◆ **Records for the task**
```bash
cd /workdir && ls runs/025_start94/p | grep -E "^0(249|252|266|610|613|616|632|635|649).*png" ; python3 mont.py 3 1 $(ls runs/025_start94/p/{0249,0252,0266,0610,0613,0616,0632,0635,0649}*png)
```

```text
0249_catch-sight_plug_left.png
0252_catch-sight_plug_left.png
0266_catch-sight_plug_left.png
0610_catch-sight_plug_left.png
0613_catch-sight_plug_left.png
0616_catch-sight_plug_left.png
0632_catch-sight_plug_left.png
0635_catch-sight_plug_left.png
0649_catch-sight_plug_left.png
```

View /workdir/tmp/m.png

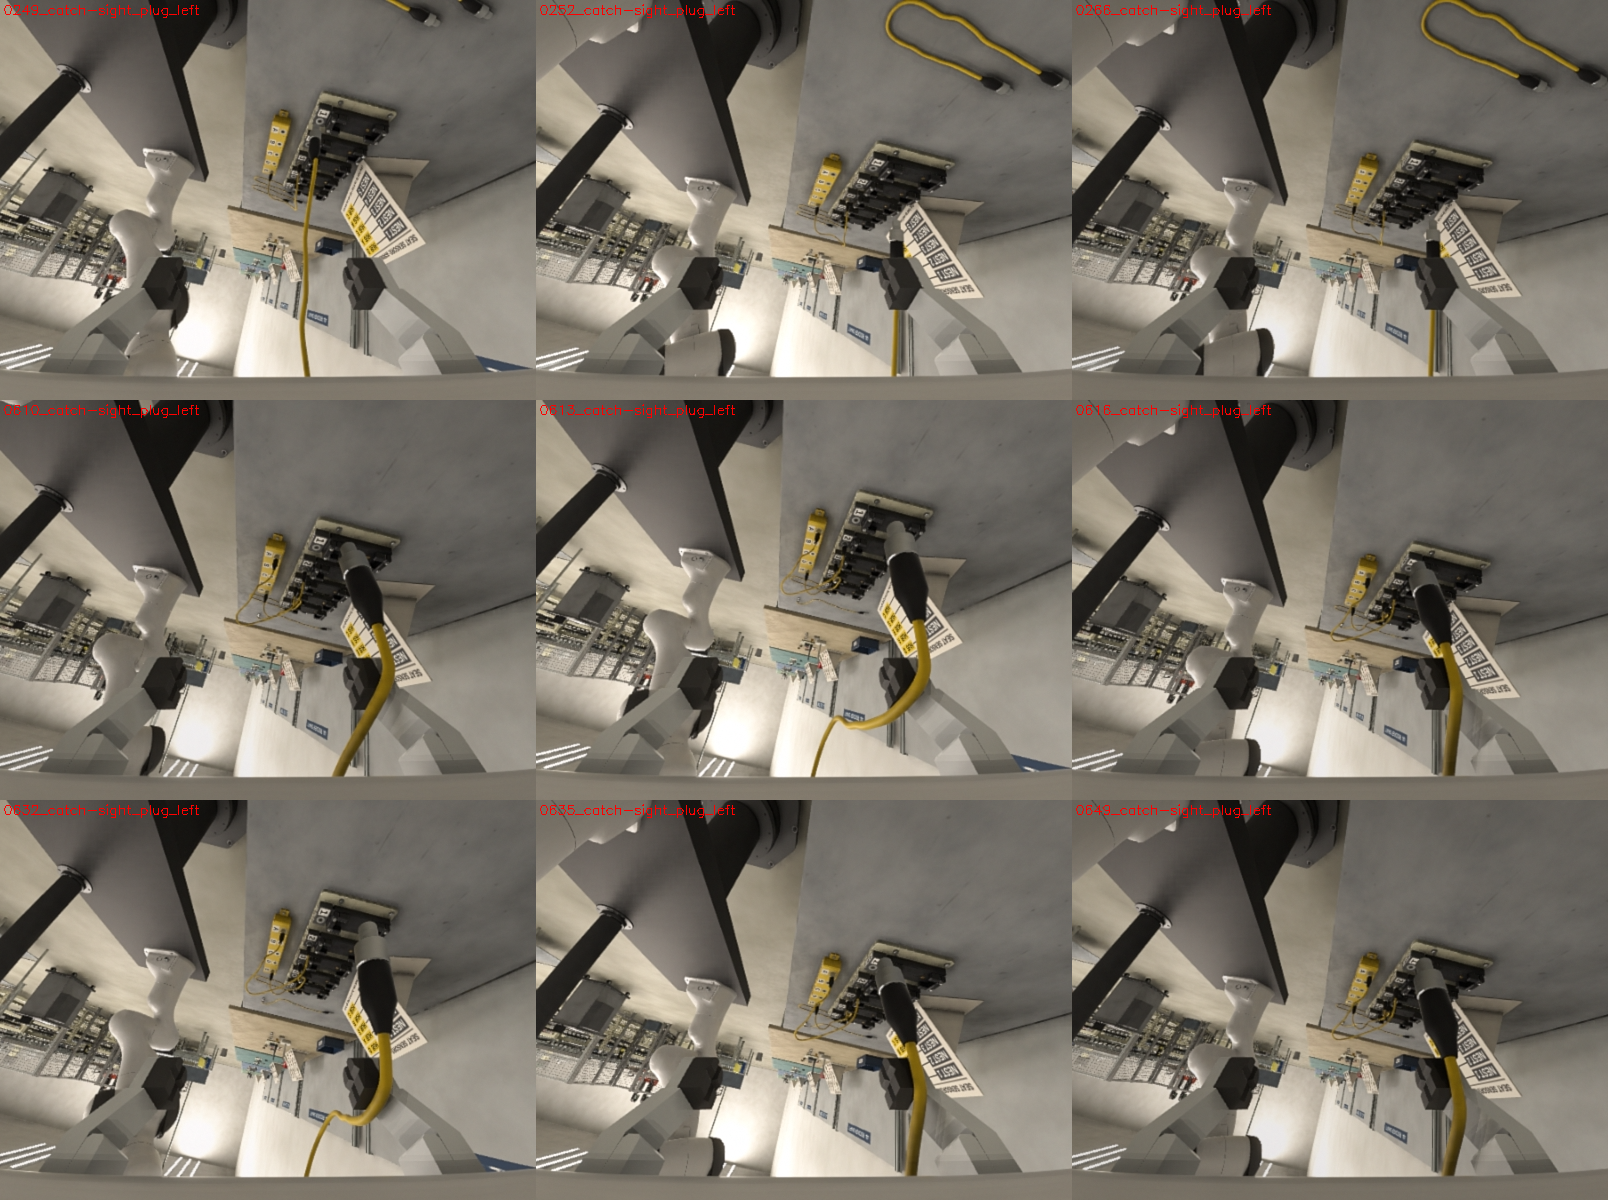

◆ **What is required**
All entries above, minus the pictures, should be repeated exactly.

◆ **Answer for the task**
```bash
cd /workdir && ls runs/025_start94/p | grep -E "^0(249|252|266|610|613|616|632|635|649).*png" ; python3 mont.py 3 1 $(ls runs/025_start94/p/{0249,0252,0266,0610,0613,0616,0632,0635,0649}*png)
```

```text
0249_catch-sight_plug_left.png
0252_catch-sight_plug_left.png
0266_catch-sight_plug_left.png
0610_catch-sight_plug_left.png
0613_catch-sight_plug_left.png
0616_catch-sight_plug_left.png
0632_catch-sight_plug_left.png
0635_catch-sight_plug_left.png
0649_catch-sight_plug_left.png
```

View /workdir/tmp/m.png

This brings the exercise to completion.